Esensi dari gerakan ini terletak pada keberanian sekolah untuk melakukan berbagai inovasi yang keluar dari pakem konvensional. Jika biasanya literasi hanya identik dengan membaca buku di perpustakaan, di Manokwari, konsep ini diperluas menjadi literasi digital, literasi finansial, hingga literasi budaya. Sekolah menyediakan sudut-sudut baca yang nyaman dan estetis di setiap lorong kelas, sehingga buku menjadi benda yang akrab dan mudah dijangkau oleh siswa kapan saja. Dengan mendekatkan sumber bacaan ke ruang gerak siswa, sekolah berhasil memangkas hambatan psikologis yang selama ini membuat siswa enggan berkunjung ke perpustakaan pusat yang kaku.
Penerapan GLS di sekolah ini juga melibatkan pemanfaatan teknologi informasi untuk menjangkau minat generasi Z. Guru-guru di Manokwari merancang platform perpustakaan digital yang memungkinkan siswa mengakses ribuan judul e-book melalui gawai mereka. Selain membaca, siswa juga didorong untuk menjadi produser konten dengan menulis resensi buku, artikel opini, hingga karya sastra pendek yang kemudian dipublikasikan di mading digital sekolah. Proses kreatif ini sangat krusial dalam mengasah kemampuan berpikir kritis, di mana siswa belajar untuk menganalisis, menyintesis, dan mengomunikasikan ide-ide mereka secara sistematis kepada khalayak luas.
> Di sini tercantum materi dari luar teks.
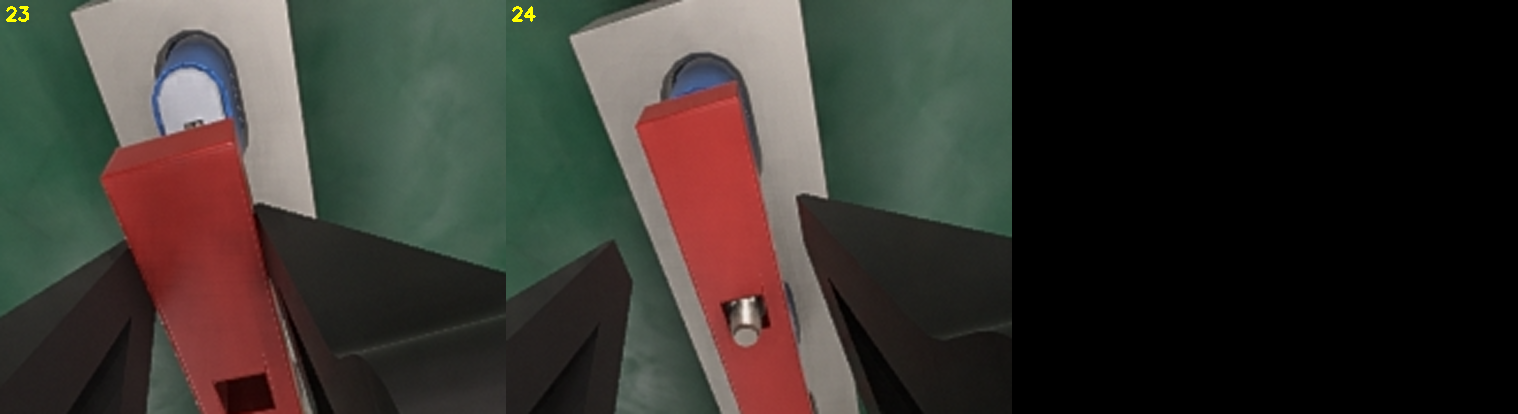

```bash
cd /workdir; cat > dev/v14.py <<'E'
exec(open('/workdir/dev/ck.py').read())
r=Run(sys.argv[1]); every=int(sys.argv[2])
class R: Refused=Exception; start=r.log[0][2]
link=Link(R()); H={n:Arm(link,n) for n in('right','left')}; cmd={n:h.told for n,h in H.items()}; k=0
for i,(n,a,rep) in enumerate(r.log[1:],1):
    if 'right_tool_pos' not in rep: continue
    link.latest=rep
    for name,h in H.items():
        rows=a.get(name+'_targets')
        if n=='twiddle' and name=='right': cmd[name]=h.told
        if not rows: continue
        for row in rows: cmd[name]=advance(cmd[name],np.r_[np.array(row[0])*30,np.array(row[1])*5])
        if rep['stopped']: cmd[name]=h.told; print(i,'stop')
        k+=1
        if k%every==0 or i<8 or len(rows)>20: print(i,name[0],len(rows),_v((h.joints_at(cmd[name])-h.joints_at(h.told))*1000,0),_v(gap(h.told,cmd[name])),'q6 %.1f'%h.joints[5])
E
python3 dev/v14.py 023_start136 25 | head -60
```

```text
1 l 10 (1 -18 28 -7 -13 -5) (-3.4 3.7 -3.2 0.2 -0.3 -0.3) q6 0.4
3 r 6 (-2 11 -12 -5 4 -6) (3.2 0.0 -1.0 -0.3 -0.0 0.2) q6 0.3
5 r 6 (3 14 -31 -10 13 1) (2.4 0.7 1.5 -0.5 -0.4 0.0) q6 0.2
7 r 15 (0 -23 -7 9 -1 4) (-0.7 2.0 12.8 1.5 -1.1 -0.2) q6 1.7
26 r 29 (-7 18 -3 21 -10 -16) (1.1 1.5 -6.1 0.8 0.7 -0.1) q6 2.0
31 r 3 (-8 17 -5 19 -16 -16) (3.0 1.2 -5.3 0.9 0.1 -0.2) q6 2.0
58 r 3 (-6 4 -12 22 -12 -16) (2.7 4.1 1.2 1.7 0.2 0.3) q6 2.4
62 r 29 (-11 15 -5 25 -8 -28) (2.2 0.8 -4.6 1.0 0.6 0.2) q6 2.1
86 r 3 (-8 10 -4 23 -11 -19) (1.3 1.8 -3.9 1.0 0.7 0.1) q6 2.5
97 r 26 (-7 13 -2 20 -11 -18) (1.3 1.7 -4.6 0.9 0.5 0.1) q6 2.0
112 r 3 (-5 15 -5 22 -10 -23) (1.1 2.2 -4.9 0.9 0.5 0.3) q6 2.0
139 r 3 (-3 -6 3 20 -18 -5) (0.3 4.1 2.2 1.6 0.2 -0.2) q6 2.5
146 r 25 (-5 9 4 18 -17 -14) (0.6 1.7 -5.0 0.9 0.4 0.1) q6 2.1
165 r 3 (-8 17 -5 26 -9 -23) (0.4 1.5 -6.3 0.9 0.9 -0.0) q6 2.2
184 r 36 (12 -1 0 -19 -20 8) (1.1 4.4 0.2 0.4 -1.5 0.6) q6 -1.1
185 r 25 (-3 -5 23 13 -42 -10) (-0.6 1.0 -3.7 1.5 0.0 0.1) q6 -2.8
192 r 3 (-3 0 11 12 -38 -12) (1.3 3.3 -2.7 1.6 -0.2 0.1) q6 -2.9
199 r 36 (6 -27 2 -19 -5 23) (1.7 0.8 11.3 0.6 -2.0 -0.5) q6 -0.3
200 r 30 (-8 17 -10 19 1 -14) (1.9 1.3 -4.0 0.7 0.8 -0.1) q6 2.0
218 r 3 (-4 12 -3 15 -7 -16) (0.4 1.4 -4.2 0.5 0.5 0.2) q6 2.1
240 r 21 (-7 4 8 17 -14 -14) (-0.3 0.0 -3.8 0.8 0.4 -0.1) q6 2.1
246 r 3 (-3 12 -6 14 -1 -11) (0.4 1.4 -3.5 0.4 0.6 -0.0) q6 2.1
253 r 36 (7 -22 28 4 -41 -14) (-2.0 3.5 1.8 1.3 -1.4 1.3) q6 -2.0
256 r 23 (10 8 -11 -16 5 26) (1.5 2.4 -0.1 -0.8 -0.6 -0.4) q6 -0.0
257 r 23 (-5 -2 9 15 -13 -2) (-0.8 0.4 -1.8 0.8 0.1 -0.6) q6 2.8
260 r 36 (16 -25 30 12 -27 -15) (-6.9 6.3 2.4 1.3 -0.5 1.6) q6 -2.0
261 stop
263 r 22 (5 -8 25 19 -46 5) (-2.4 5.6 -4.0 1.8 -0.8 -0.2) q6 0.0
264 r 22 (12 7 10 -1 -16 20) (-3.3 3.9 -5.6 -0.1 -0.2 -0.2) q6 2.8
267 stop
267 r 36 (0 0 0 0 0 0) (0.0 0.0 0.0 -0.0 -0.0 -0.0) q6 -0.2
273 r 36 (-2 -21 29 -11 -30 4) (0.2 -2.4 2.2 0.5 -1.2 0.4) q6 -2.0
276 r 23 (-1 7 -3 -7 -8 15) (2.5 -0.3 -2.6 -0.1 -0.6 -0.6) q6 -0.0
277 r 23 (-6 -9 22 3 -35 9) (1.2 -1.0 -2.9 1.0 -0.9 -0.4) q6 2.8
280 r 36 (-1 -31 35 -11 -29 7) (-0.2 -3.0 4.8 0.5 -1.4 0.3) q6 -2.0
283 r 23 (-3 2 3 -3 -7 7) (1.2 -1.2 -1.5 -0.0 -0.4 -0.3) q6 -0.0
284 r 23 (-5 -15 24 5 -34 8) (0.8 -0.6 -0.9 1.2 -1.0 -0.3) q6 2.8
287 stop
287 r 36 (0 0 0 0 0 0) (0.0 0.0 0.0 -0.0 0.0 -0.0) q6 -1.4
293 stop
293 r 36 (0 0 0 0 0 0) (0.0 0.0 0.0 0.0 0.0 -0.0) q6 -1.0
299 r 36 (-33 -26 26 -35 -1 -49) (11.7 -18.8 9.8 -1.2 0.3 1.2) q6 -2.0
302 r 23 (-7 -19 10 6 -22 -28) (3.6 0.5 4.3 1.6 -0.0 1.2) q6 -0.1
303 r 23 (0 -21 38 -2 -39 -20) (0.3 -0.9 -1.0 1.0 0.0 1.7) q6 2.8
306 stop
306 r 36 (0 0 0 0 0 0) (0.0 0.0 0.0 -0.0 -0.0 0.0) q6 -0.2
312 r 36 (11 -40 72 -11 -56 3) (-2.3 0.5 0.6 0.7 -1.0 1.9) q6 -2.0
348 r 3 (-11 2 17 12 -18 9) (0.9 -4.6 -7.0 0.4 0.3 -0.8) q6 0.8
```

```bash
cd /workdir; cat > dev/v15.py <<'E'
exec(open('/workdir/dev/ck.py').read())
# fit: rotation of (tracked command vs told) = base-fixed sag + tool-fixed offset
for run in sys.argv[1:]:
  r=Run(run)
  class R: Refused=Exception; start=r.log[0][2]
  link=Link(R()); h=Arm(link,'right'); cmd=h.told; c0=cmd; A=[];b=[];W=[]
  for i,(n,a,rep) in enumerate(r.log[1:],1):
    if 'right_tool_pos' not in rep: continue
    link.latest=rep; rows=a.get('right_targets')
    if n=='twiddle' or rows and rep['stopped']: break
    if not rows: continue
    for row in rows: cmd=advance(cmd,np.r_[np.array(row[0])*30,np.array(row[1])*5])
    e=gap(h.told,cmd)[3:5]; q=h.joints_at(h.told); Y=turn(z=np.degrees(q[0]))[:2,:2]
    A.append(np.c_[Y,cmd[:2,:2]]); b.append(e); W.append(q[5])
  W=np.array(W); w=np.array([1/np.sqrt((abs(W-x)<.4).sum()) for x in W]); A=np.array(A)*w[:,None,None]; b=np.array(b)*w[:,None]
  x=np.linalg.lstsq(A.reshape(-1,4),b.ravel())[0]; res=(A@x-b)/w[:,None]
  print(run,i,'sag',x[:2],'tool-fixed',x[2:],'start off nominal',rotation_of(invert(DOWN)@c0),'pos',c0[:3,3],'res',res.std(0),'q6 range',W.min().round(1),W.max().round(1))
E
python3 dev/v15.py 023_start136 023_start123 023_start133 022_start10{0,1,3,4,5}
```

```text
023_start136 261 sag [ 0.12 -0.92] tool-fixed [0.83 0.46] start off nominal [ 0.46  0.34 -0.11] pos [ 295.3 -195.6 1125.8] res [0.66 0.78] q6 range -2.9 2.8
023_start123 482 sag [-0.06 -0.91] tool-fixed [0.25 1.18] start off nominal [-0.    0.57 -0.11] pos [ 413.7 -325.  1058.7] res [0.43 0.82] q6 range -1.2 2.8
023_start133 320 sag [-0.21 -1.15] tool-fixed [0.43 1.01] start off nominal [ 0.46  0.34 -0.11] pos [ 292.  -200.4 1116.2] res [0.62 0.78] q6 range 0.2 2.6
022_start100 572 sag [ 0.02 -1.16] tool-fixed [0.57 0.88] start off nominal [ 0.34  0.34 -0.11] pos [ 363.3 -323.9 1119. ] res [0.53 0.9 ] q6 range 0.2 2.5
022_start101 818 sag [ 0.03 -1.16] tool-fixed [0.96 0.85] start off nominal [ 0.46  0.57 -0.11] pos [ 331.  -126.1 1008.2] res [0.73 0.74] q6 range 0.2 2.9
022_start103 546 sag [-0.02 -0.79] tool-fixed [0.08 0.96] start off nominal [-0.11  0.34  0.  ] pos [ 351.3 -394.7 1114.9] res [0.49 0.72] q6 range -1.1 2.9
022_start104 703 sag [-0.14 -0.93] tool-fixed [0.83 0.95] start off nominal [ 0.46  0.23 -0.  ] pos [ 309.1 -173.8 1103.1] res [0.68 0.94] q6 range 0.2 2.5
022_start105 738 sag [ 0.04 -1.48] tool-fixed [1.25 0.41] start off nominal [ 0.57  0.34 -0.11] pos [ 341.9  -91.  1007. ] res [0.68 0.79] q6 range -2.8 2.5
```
Salah satu program unggulan yang menjadi ciri khas di SMPN 1 adalah sesi “Limabelas Menit Menyelam Literasi” sebelum jam pelajaran pertama dimulai. Dalam durasi singkat tersebut, seluruh warga sekolah, termasuk kepala sekolah dan staf administrasi, diwajibkan untuk membaca buku non-pelajaran pilihan mereka. Kegiatan ini menciptakan budaya keteladanan, di mana siswa melihat secara langsung bahwa orang dewasa di sekitar mereka pun memiliki kegemaran membaca. Atmosfer kesunyian yang produktif di pagi hari ini terbukti mampu meningkatkan fokus dan kesiapan mental siswa dalam menerima materi pelajaran inti di jam-jam berikutnya.